Credit: Courtesy

It’s late November in Norway, and the days are cold and short. A woman and her dog occupy a small cabin in a remote, forested area. The woman, whose name we never learn, tells us, “I usually retreated to this simple cabin after periods of activities such as events and literary festivals, in order to rest, to read, to catch up on sleep and to dream.” This unnamed narrator, a writer, spends most of her time thinking about the year she turned 16, nearly 50 years before. What happened then comes back to her with an astonishing level of detail and immediacy, as if the past is trying to tell her something.

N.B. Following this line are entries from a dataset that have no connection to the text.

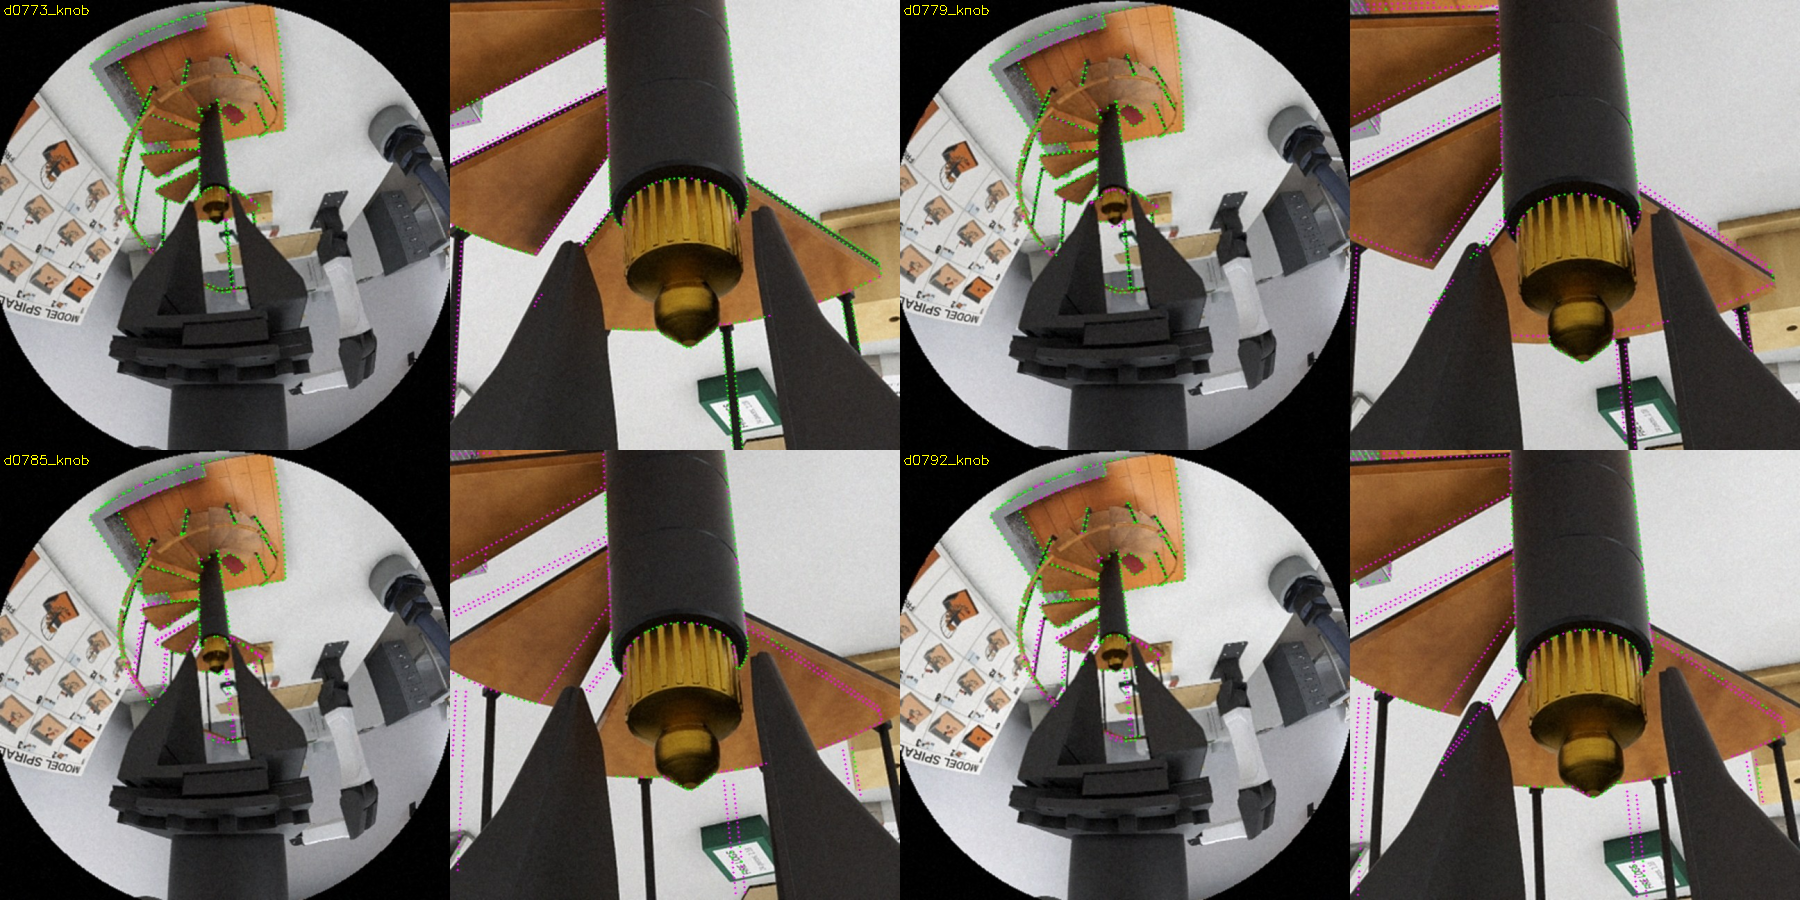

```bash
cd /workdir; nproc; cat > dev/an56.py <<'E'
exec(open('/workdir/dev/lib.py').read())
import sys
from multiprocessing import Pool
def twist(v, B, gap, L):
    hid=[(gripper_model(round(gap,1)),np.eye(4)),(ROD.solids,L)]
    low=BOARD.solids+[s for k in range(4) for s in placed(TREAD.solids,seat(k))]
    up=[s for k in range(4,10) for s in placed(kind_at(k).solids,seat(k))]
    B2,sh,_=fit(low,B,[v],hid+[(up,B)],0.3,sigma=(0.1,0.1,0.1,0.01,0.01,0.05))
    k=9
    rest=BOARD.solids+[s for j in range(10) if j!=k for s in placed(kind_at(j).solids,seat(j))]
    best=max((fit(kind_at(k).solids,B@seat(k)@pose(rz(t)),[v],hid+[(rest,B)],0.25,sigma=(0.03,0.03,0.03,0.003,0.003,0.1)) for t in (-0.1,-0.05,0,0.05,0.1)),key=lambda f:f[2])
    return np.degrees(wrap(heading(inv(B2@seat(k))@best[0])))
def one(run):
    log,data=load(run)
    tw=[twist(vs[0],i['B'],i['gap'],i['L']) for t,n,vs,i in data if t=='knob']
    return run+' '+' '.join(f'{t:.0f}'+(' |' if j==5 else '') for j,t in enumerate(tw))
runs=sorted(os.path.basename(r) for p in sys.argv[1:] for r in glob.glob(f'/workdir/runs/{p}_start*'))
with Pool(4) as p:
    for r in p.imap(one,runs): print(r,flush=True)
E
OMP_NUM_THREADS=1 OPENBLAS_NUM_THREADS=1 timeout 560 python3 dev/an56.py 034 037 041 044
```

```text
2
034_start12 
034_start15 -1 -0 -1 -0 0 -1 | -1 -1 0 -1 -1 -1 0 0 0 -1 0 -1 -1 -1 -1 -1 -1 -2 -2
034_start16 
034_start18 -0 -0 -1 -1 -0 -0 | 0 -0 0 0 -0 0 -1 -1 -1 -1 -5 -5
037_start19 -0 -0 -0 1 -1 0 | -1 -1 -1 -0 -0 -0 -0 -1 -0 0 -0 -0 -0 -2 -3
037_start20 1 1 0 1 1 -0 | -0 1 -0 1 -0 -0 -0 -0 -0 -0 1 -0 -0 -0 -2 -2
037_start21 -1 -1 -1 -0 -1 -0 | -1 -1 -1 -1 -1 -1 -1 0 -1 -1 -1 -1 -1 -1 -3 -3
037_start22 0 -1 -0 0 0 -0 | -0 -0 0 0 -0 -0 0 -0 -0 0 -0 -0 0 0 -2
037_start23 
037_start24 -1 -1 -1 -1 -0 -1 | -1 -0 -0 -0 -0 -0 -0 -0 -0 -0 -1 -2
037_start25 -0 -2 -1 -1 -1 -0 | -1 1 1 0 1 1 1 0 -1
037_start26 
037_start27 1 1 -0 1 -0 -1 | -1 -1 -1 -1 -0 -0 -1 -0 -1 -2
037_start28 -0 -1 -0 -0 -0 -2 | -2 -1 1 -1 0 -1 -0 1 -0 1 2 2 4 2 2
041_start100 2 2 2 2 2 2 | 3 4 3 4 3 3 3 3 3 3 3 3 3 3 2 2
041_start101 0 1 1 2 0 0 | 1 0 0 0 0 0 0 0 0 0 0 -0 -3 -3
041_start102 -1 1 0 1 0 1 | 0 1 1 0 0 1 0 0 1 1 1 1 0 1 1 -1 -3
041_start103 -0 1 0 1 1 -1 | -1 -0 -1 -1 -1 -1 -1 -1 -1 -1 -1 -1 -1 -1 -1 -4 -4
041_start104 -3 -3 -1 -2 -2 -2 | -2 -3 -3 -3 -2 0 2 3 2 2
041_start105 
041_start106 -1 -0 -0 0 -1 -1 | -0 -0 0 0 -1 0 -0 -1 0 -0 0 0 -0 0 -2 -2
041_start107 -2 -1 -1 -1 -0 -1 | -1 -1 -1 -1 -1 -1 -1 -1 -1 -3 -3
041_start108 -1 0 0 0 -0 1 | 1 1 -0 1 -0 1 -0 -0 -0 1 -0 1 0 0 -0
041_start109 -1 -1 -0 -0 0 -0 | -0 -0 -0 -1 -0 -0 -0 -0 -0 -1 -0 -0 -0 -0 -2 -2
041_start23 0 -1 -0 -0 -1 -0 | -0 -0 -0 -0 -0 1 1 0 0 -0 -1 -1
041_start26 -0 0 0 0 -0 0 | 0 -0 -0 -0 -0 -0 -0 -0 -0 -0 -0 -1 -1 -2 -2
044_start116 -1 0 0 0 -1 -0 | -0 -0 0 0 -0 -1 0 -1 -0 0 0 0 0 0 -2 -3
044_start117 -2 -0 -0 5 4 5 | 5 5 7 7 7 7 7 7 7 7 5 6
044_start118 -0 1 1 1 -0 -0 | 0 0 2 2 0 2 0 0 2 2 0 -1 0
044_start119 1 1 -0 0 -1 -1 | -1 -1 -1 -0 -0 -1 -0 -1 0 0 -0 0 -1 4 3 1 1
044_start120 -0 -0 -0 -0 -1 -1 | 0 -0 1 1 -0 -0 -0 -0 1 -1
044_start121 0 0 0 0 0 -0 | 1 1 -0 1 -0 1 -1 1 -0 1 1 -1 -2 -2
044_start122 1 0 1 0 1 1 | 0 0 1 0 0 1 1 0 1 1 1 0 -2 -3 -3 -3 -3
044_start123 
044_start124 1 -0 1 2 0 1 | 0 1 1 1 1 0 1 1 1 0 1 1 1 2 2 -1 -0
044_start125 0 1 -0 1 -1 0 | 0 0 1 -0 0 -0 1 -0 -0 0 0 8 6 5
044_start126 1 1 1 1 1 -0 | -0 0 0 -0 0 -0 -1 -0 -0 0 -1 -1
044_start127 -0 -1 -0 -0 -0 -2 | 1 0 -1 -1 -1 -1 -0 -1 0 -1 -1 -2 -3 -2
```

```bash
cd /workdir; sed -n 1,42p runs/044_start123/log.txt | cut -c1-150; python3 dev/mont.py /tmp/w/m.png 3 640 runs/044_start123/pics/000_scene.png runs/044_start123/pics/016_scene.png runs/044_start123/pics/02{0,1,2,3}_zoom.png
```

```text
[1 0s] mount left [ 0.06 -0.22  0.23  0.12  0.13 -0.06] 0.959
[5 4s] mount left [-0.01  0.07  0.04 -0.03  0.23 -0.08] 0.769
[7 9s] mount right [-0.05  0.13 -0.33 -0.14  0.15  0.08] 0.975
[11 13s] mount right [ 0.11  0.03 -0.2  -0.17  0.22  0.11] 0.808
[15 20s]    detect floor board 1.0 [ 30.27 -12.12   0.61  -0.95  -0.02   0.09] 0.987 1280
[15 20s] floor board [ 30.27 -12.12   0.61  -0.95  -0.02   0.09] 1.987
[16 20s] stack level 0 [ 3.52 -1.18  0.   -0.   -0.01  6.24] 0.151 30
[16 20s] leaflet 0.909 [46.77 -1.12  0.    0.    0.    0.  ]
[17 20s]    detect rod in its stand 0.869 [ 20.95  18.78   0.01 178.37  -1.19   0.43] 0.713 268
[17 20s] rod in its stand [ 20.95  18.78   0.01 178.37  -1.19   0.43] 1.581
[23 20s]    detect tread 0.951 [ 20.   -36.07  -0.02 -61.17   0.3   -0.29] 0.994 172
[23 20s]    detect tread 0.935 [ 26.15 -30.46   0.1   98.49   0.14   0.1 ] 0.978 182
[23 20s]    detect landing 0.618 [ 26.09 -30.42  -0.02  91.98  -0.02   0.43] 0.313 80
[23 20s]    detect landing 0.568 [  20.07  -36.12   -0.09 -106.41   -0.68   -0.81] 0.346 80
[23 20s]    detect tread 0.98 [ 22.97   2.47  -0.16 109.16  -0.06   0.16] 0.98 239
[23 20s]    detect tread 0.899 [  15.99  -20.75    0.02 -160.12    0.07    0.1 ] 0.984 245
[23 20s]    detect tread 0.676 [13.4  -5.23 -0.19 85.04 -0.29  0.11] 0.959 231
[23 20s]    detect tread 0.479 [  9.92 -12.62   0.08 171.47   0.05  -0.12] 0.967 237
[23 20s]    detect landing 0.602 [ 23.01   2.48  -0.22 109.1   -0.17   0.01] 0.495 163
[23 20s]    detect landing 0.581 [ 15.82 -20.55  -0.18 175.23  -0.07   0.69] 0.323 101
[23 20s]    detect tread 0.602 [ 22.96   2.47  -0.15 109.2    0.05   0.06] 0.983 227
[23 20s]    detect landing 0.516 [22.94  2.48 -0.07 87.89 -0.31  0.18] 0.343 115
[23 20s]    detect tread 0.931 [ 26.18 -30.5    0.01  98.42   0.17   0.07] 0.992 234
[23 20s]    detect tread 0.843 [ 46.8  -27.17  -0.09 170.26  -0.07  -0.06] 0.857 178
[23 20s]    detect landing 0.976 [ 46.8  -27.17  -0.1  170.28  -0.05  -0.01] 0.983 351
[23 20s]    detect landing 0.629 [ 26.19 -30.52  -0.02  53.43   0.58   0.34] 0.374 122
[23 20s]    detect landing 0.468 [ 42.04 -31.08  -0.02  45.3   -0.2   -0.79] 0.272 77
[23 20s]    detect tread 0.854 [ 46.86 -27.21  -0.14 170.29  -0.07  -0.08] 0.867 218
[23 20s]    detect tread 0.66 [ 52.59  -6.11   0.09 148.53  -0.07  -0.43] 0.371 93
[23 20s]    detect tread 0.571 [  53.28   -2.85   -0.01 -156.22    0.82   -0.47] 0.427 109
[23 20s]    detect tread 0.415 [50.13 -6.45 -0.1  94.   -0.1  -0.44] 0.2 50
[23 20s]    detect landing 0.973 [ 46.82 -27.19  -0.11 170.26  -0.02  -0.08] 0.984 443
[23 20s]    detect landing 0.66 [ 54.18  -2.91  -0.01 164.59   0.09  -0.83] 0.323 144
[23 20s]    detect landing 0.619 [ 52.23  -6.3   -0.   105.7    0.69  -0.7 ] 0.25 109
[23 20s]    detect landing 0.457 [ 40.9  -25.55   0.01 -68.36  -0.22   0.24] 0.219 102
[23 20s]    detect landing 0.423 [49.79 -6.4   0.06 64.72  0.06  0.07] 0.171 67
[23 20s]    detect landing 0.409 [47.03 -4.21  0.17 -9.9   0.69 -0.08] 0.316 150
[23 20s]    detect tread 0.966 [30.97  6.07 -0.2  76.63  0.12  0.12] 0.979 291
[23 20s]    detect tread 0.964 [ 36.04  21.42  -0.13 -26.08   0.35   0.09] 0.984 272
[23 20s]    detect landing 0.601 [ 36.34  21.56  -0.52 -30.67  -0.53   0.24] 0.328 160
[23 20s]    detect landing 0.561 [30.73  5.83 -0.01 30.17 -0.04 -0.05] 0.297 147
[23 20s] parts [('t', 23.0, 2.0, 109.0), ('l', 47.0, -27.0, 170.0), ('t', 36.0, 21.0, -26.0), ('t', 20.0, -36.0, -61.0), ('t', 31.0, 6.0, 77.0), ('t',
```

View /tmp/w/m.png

The 16-year-old girl that the woman once was had a fraught relationship with her mother, who appears overbearing, neurotic, and obsessively determined to control her daughter’s every activity. With her other children, the mother doesn’t act this way, though why isn’t immediately clear. This battle of wills puts the whole family on edge. The daughter feels compelled to defy and trespass against her mother, lying about where she’s going and who she’ll be meeting. Her father comes to her defense from time to time, telling his wife to let the girl be, but that’s the extent of his involvement. Something is going on, something is amiss, but whatever it is lies camouflaged under the mundane details of a young girl’s quest to be 16, to party with her girlfriends and lose her virginity. It’s only well into the novella when the mother discovers her daughter’s diary that the reason for her fear and anxiety and the father’s aloofness is revealed.  

Writing in the New York Review of Books, Ursula Lindsey notes that Vigdis Hjorth has “a gift for depicting painful, confusing, and mortifying relationships.” This is true of Repetition, a slender work of 144 pages, translated by Charlotte Barslund — who also translated Hjorth’s If Only, Will and Testament, and Is Mother Dead. Love and loss, breakups, siblings, and mothers are the grist with which Hjorth works. In Repetition our unnamed narrator refuses to let her childhood go, to forgive and forget. Unlike her parents, she can’t convince herself that the past is gone, forever inaccessible. ”I repeat and recall and relive and retell and redress because childhood lasts, youth lasts, our childhood and youth constitute a future that starts over constantly, it is an ongoing process.”

The most beautiful words the woman ever heard her father say were, “It isn’t easy being human.” After 48 years, she understands that her younger self was calling out to her mature self, the woman she would become. “Offer me your hand of salvation, throw me a lifeline, pull me up!” Hjorth gives readers moments which are deep, complex, and infinite.